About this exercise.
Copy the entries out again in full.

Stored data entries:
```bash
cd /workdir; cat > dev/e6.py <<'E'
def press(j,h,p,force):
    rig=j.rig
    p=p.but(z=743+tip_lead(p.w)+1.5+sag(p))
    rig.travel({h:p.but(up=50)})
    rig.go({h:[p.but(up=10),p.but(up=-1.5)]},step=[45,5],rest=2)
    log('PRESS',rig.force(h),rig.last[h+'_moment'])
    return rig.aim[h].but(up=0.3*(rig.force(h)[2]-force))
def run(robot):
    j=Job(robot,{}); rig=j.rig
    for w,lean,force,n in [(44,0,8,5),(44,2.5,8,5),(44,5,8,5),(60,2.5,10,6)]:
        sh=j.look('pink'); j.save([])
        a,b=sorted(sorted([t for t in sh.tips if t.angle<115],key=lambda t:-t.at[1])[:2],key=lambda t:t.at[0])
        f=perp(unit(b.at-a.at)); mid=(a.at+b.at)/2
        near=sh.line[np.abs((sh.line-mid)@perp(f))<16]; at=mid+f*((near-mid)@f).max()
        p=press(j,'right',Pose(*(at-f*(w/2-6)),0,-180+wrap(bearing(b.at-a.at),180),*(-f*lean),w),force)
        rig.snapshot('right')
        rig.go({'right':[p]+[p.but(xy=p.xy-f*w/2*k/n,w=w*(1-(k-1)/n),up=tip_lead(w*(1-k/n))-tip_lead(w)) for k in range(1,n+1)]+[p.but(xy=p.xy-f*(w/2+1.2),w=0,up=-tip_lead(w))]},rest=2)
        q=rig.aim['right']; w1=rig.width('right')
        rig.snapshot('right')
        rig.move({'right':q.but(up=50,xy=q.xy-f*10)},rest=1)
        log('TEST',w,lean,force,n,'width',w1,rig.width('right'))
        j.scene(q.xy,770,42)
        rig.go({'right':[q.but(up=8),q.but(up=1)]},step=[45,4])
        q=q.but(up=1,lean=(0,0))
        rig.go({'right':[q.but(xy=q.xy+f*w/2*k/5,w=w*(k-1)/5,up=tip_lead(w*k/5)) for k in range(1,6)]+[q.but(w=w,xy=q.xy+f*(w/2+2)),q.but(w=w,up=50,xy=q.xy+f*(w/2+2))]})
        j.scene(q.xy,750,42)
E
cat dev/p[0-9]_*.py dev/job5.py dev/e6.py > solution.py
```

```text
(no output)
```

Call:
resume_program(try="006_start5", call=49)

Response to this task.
```bash
cd /workdir; cat > dev/e6.py <<'E'
def press(j,h,p,force):
    rig=j.rig
    p=p.but(z=743+tip_lead(p.w)+1.5+sag(p))
    rig.travel({h:p.but(up=50)})
    rig.go({h:[p.but(up=10),p.but(up=-1.5)]},step=[45,5],rest=2)
    log('PRESS',rig.force(h),rig.last[h+'_moment'])
    return rig.aim[h].but(up=0.3*(rig.force(h)[2]-force))
def run(robot):
    j=Job(robot,{}); rig=j.rig
    for w,lean,force,n in [(44,0,8,5),(44,2.5,8,5),(44,5,8,5),(60,2.5,10,6)]:
        sh=j.look('pink'); j.save([])
        a,b=sorted(sorted([t for t in sh.tips if t.angle<115],key=lambda t:-t.at[1])[:2],key=lambda t:t.at[0])
        f=perp(unit(b.at-a.at)); mid=(a.at+b.at)/2
        near=sh.line[np.abs((sh.line-mid)@perp(f))<16]; at=mid+f*((near-mid)@f).max()
        p=press(j,'right',Pose(*(at-f*(w/2-6)),0,-180+wrap(bearing(b.at-a.at),180),*(-f*lean),w),force)
        rig.snapshot('right')
        rig.go({'right':[p]+[p.but(xy=p.xy-f*w/2*k/n,w=w*(1-(k-1)/n),up=tip_lead(w*(1-k/n))-tip_lead(w)) for k in range(1,n+1)]+[p.but(xy=p.xy-f*(w/2+1.2),w=0,up=-tip_lead(w))]},rest=2)
        q=rig.aim['right']; w1=rig.width('right')
        rig.snapshot('right')
        rig.move({'right':q.but(up=50,xy=q.xy-f*10)},rest=1)
        log('TEST',w,lean,force,n,'width',w1,rig.width('right'))
        j.scene(q.xy,770,42)
        rig.go({'right':[q.but(up=8),q.but(up=1)]},step=[45,4])
        q=q.but(up=1,lean=(0,0))
        rig.go({'right':[q.but(xy=q.xy+f*w/2*k/5,w=w*(k-1)/5,up=tip_lead(w*k/5)) for k in range(1,6)]+[q.but(w=w,xy=q.xy+f*(w/2+2)),q.but(w=w,up=50,xy=q.xy+f*(w/2+2))]})
        j.scene(q.xy,750,42)
E
cat dev/p[0-9]_*.py dev/job5.py dev/e6.py > solution.py
```

```text
(no output)
```

Call:
resume_program(try="006_start5", call=49)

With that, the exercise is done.